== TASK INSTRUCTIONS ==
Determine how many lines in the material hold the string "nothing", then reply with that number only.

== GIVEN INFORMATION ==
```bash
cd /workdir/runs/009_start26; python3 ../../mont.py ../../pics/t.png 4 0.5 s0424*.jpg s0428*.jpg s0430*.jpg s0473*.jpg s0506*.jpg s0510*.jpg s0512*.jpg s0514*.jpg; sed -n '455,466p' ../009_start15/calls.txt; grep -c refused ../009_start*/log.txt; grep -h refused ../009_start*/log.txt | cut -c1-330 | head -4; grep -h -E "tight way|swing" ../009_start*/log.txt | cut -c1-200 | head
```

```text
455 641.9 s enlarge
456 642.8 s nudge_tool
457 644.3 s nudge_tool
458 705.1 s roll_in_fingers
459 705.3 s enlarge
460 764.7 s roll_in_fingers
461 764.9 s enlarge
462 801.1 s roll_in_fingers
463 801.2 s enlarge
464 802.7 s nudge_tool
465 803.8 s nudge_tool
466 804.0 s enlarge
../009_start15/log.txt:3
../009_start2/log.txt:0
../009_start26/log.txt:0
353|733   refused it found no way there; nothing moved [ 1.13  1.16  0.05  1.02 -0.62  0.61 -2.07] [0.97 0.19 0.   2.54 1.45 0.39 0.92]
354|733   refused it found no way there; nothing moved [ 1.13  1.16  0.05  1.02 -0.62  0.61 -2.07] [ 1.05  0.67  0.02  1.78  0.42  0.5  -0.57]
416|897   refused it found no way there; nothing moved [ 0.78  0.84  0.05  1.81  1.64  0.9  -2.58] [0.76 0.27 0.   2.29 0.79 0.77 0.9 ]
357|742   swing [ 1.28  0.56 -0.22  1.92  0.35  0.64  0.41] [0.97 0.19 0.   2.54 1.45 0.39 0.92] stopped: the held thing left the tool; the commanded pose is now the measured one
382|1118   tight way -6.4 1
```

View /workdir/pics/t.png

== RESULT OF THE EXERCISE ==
3